The Long Tomorrow

From Clockworks2
Jump to navigationJump to search

Brackett, Leigh. The Long Tomorrow. Garden City, NY: Doubleday, 1955. Available also as a audiobook from Audible.com.[1]

Post-holocaust tale; note Bartorstown, in Book Three, an underground research facility dominated by a computer and a nuclear reactor (Wolfe 136). Note also placing the "technological social remnant . . . within a twenty-first century agrarian society akin to New Mennonites of the 'past'" (Kessler, "Bibliography," listed under Reference). Especially in chs. 23-27, the very large computer is personalized, named, feminized, and demonized: Clementine, as the old song has it, with modifications, buried "In a cavern, in a canyon" excavated like "a mine."[2]

There are groups of fanatics in the novel, and usually peaceful religious people are capable of stoning to death a (correctly) suspected heretic from Bartorstown; but, significantly, the society of the New Mennonites (and others) is shown to have positive aspects and act as a legitimate response to a nuclear, hence technologically-mediated, apocalypse — at least for a few generations, and if we accept survival with stagnation as an acceptable way for humans to be in the world. The acceptability of stagnation is up to readers, although the generic expectations of SF, and the plot of the novel tip us toward Bartorstown and the possibility of restoring a technologically-advancing human culture[3]). For survivors of high-tech civilizations learning to live with lower technology, cf. and contrast George R. Stewart's Earth Abides (New York: Random House, 1949), Parts II and III,[4] and Joe Haldeman's Earthbound.
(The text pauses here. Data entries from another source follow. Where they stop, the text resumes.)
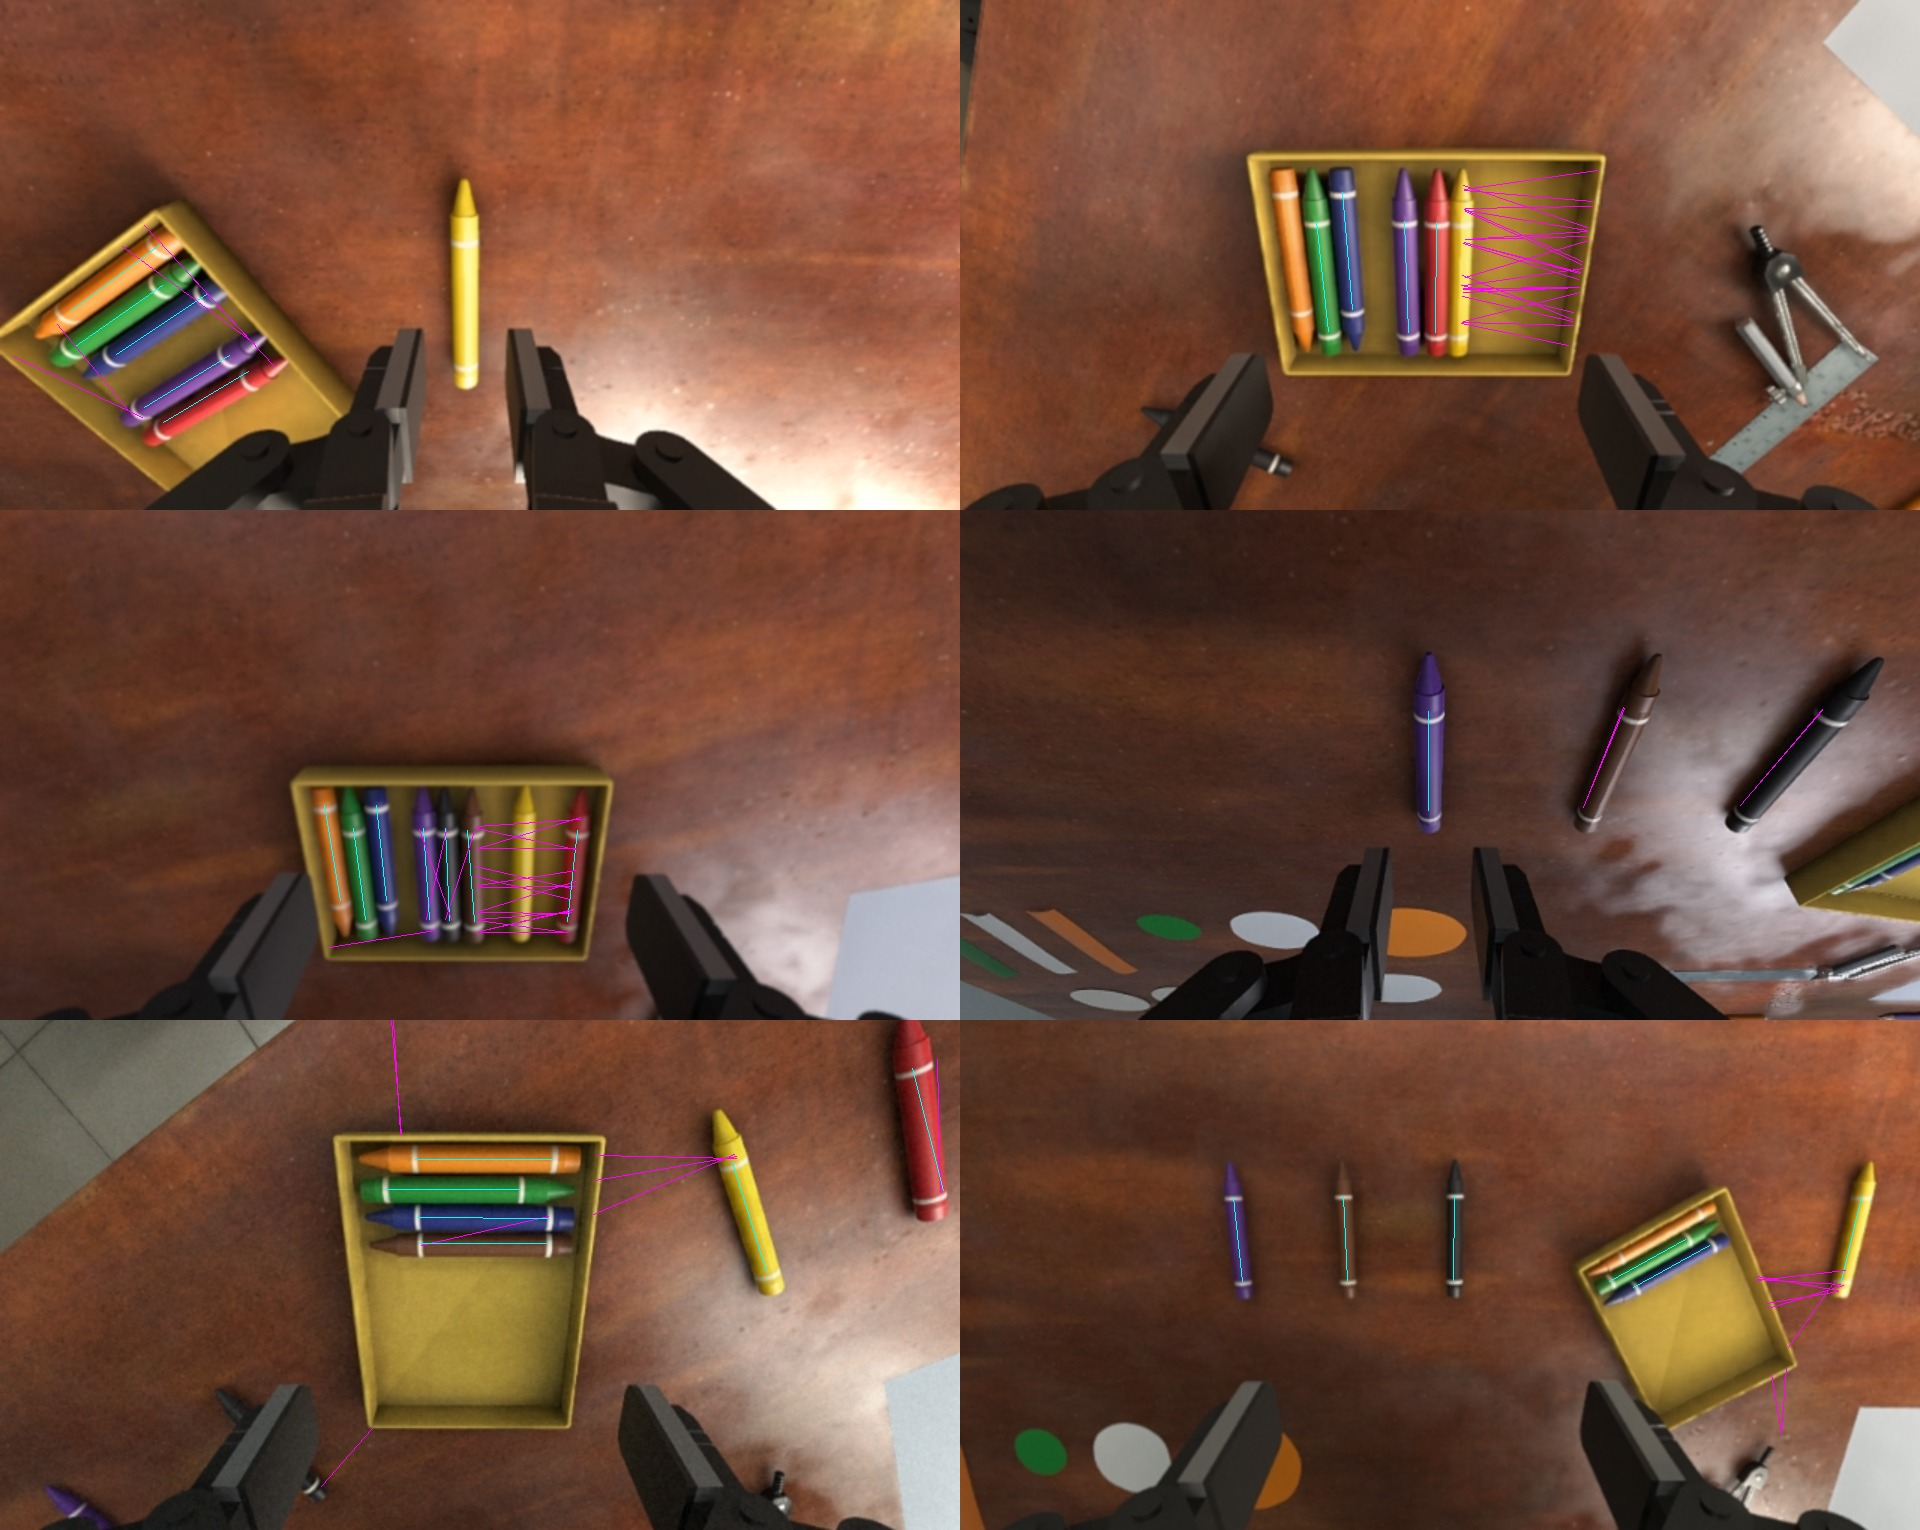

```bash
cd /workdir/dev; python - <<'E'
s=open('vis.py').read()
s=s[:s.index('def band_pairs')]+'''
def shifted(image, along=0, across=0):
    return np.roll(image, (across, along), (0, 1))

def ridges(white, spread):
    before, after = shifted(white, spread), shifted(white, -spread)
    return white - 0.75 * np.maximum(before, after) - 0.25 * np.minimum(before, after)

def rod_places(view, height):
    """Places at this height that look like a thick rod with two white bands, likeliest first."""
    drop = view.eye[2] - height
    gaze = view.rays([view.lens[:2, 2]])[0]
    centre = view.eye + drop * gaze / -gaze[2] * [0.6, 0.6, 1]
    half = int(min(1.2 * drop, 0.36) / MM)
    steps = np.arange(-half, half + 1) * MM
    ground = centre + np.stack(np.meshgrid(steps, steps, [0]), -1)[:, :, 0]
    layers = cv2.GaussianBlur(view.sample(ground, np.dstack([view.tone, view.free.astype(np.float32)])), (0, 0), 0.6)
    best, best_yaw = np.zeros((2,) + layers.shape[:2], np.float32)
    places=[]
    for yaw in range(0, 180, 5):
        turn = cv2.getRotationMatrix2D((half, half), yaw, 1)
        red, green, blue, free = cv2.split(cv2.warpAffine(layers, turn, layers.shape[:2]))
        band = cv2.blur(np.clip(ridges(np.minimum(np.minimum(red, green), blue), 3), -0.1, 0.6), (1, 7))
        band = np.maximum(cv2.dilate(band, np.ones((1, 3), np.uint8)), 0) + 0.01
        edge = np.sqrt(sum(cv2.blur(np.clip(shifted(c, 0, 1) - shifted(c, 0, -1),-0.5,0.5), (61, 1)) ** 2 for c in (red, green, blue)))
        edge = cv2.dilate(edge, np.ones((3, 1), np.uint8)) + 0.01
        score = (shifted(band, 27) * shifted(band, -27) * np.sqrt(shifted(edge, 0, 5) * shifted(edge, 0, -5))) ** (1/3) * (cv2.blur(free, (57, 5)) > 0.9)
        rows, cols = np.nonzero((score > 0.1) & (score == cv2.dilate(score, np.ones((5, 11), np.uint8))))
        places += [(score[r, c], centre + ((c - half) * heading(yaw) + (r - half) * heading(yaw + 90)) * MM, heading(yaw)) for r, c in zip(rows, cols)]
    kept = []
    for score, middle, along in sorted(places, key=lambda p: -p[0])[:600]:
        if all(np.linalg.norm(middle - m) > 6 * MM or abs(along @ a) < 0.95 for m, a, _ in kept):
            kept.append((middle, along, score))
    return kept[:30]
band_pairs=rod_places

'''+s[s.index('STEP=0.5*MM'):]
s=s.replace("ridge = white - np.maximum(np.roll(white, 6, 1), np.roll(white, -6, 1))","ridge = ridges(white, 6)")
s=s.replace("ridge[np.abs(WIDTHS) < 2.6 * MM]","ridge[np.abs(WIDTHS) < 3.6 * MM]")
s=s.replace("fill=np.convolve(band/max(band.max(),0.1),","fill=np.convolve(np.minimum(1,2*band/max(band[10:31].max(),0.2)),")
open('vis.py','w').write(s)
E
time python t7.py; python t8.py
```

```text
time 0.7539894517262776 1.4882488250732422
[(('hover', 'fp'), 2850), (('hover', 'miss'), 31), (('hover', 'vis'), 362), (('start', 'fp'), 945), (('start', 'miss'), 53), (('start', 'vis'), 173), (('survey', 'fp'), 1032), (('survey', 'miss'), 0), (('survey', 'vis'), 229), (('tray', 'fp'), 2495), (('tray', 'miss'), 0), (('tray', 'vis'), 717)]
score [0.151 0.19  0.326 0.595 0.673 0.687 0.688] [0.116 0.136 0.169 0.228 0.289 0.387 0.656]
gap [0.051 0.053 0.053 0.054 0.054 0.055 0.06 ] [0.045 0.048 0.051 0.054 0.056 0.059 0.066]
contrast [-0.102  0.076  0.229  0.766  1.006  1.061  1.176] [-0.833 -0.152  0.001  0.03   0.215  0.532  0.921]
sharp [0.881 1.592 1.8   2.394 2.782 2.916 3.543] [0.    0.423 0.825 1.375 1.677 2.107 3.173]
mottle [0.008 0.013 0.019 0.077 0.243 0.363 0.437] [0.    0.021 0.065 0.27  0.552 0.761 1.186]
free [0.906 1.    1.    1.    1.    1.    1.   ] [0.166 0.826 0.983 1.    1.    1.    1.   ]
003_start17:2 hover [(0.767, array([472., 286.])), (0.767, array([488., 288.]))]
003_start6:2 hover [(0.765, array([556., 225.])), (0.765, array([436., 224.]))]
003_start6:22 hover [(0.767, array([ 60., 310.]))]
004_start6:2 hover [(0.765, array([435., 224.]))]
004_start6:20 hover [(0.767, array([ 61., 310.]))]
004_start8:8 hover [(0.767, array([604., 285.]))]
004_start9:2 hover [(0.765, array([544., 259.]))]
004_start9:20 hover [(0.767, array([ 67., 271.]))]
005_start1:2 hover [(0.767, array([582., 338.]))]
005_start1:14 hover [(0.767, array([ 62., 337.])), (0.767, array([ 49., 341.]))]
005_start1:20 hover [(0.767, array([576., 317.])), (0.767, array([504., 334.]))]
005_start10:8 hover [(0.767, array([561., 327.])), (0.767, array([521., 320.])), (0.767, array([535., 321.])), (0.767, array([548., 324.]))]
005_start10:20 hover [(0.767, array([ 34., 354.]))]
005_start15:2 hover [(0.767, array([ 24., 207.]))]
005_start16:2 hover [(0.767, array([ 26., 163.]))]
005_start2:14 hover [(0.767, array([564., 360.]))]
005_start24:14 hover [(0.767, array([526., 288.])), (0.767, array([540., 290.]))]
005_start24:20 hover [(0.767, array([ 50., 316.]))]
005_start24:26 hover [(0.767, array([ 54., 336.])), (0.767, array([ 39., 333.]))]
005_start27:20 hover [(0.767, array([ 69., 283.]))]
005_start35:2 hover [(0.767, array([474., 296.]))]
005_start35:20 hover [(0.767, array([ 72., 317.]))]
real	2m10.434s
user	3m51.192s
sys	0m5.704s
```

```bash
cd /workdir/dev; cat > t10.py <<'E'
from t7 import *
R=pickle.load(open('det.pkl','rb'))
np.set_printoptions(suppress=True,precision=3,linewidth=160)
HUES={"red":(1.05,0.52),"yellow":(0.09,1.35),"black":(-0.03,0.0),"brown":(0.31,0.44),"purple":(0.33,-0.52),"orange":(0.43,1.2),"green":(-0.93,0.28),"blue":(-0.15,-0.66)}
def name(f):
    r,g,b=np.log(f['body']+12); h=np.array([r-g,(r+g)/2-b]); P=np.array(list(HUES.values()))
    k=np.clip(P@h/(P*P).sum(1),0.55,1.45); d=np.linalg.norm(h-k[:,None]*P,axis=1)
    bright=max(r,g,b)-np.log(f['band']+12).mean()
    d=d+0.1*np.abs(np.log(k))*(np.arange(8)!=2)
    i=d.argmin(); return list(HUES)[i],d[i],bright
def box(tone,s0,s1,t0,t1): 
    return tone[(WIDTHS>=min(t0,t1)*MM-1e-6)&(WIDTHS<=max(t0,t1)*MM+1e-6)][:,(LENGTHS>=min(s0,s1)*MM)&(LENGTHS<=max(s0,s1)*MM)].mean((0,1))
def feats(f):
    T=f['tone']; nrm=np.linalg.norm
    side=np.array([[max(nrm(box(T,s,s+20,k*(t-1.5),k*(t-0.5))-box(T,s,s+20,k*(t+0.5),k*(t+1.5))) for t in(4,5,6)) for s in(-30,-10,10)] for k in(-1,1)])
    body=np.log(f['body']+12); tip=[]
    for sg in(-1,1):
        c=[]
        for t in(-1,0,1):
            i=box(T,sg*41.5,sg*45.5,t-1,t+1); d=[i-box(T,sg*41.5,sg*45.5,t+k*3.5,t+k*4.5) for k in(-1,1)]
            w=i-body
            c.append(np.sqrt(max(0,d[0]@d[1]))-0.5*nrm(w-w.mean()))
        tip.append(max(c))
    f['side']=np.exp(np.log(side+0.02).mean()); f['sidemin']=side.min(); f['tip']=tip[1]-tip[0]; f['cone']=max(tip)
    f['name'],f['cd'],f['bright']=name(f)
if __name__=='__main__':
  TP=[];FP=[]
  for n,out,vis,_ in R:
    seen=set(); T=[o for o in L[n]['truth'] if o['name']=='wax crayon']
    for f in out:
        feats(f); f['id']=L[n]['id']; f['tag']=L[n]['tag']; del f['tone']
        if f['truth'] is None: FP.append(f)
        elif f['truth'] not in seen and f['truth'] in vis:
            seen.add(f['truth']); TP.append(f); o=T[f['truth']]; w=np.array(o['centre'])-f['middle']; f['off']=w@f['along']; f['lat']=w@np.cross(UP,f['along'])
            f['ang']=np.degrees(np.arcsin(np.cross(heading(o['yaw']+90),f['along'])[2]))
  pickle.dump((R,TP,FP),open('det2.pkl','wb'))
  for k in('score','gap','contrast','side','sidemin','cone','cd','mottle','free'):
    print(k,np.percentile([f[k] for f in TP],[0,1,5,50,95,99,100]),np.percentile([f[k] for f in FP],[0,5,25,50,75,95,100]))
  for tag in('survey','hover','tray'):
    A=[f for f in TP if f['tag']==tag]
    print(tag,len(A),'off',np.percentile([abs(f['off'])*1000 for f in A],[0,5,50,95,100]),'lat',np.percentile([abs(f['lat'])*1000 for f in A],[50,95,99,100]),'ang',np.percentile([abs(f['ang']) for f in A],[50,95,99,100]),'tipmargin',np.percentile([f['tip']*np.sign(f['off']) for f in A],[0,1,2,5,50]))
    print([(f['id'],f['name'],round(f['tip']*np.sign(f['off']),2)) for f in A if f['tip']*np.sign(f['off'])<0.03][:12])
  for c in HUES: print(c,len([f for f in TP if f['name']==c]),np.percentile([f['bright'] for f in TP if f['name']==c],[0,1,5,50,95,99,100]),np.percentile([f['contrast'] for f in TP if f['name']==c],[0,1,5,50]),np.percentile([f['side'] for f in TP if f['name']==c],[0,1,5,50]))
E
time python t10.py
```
Note also the computer and atomic reactor at both the periphery and heart (navel?) of the world of the story, carefully fitted into a motif of confinement and containment, vs. the vast expanse of the American prairie and plains. Fittingly in a novel with much about religion and culture, the theme of confinement parallels the Biblical motif of Egypt (Mitzrayim ) for the Hebrews as a "narrow place" of captivity, as also, as Karen Armstrong tells the story in Fields of Blood: Religion and the History of Violence,[5] the ancient Aryans of the Vedic texts "experienced the Punjab as confinement and the [indigenous "barbarian"] dasas [as perverse adversaries who were preventing them from attaining the wealth and open spaces that were their due."[6] More immediately relevant, note motif of an underworld not of "Chaos and old Night" but of a large computer, atomic pile, and steam-driven turbines: cf. and contrast a number of stories from "The Machine Stops" (1909) to "I Have No Mouth, and I Must Scream" (1967).


Reviewed by "Jesse," Speculiction: The Speculative in Fiction and More, 28 October 2014:[7].